Aquella mesa más que vacía, por su ubicación en la sala y sus contraluces, era una mesa sola de clientes y sin ningún acompañamiento de sus iguales que la rodeaban, pero manteniendo las distancias. En una ocasión le pregunté al patrón qué explicación tenía la rareza de mantener la mejor mesa vacía y el hombre mirándome con suficiencia se limitó a explicarme literalmente que la citada mesa era el alma del local y que no siempre se encontraba vacía aunque sí lo pareciera.

–Mire con algo más que solo con los ojos y observará que la mesa no está sola ––me dijo.

Al oír su explicación comprendí el porqué de que los clientes cotidianos del lugar, que eran multitud, al llegar se aproximaran a la mesa para saludar a su ocupante y al salir hicieran lo mismo para despedirse.

Quizá lo que subyacía en la realidad de aquella mesa sola era que la soledad, la verdadera soledad, no es un asunto que venga dado por una falta de compañía, sino que viene dado por el estado anímico de los solitarios patológicos. En este sentido, Sartre, a base de cafés y cartones y cartones de Gauloises, nos legó al mundo un pensamiento que bien pudiera aclarar lo que acabo de expresar: «El que estando en soledad se siente solo es que está en mala compañía», dijo el existencialista.

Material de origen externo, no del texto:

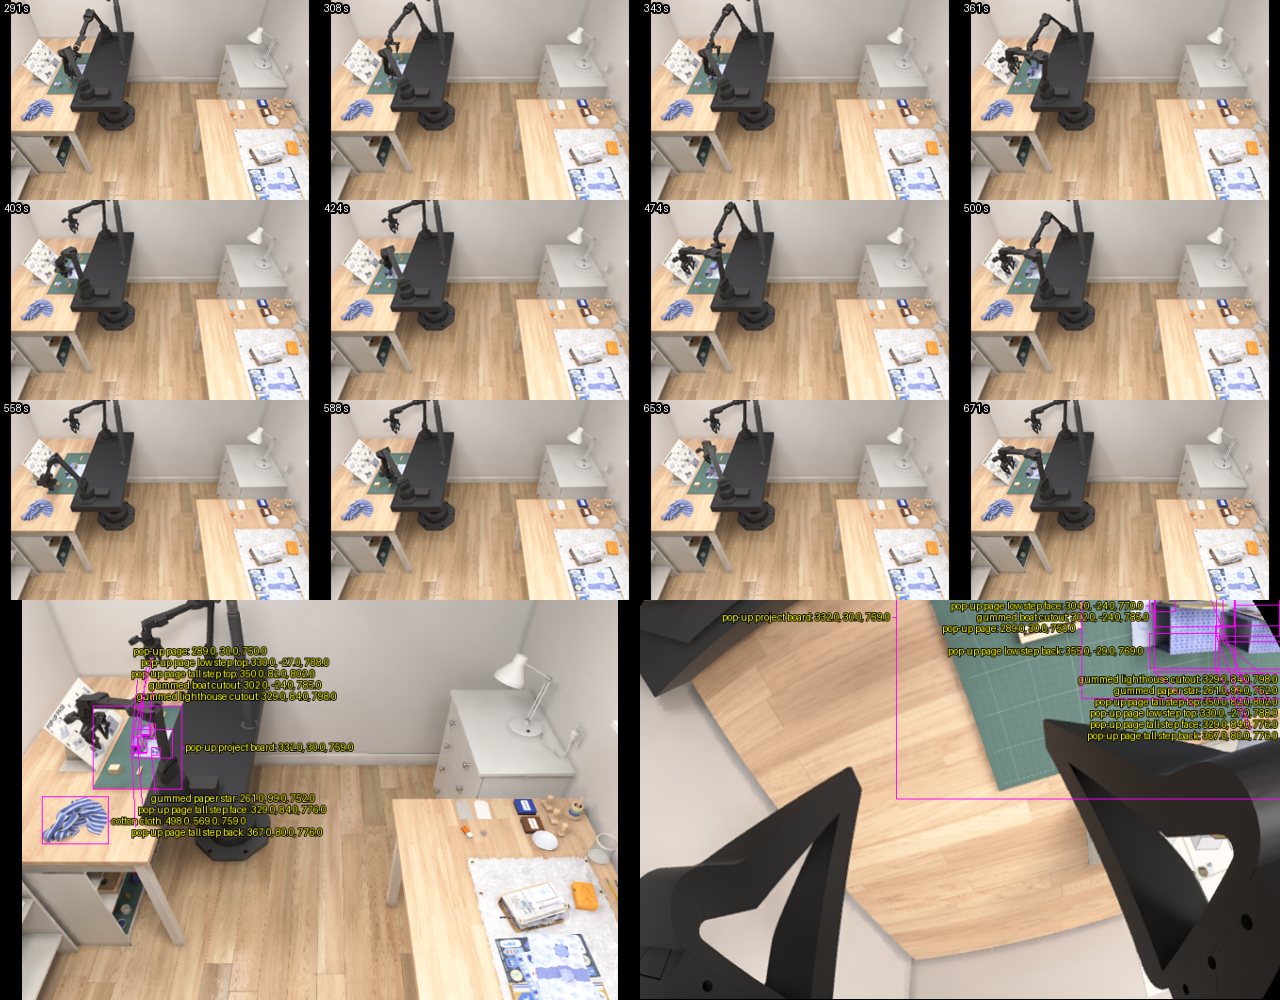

Por cierto, Sartre, amante de las tertulias de café donde los haya habido, también pasó por Chez nous, a notre façon, pero no para tertuliar, evidentemente. Por varias vías me contaron que las suyas fueron estancias fugaces. Por un lado, bastante tenía el hombre con su empeño de descubrir la orilla izquierda del Sena al mundo. Y, por otro, que Le Café de Flore y Les Deux Magots le pillaban a tiro de piedra de La Sorbonne.